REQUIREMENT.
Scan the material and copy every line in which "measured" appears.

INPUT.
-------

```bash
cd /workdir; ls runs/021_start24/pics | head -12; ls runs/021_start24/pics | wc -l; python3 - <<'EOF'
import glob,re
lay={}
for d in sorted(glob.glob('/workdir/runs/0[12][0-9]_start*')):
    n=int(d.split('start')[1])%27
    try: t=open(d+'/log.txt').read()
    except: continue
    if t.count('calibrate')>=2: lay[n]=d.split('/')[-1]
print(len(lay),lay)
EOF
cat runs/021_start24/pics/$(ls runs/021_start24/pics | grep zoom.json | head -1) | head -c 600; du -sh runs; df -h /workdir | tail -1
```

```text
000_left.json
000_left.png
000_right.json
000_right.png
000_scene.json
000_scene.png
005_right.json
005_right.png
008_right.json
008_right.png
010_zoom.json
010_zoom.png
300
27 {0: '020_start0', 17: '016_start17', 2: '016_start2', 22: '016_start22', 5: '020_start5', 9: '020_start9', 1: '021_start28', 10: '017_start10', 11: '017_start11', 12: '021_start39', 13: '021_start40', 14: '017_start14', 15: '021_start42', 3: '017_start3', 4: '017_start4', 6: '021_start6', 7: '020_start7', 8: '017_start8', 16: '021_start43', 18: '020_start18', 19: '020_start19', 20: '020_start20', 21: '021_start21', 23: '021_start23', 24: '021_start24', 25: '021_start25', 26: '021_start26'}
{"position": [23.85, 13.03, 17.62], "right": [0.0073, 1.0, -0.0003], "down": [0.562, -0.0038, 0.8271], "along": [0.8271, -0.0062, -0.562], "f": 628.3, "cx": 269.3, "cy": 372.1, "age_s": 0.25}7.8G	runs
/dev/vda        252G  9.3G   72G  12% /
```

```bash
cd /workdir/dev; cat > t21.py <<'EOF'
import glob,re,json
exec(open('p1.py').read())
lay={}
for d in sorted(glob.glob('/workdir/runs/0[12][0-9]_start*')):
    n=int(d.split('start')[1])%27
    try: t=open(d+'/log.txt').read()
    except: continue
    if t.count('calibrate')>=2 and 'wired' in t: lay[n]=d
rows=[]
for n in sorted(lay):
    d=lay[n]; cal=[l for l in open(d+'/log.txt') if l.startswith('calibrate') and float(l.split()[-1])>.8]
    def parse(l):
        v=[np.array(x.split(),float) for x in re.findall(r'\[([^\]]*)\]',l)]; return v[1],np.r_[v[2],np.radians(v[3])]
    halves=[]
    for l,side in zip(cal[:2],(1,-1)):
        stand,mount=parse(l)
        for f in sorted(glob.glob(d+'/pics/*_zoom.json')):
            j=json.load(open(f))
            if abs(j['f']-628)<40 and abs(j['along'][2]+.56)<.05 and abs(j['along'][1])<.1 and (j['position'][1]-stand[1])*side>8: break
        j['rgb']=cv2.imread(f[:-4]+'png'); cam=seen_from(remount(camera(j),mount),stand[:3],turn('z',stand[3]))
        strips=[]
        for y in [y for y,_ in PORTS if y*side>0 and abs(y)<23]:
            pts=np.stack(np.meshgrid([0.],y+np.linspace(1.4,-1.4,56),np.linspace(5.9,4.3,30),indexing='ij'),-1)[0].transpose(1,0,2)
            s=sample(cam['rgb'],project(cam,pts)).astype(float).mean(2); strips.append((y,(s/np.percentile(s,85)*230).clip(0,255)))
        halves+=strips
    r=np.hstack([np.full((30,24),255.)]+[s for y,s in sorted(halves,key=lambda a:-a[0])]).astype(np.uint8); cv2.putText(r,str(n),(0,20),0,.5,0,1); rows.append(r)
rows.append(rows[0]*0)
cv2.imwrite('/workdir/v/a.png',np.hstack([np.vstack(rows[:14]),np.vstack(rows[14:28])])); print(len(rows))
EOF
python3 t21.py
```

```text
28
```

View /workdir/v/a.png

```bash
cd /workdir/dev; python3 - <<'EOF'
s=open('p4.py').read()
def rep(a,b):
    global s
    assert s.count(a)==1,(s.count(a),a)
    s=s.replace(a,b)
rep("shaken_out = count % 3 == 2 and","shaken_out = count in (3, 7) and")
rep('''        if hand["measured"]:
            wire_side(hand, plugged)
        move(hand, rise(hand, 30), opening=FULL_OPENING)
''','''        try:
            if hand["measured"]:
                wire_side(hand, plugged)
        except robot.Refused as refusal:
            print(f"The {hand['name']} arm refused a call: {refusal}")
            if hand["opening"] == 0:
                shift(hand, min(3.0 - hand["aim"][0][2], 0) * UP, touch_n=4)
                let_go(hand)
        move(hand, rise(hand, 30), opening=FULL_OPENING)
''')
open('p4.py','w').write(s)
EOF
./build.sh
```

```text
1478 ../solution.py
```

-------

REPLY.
rep('''        if hand["measured"]:
            if hand["measured"]:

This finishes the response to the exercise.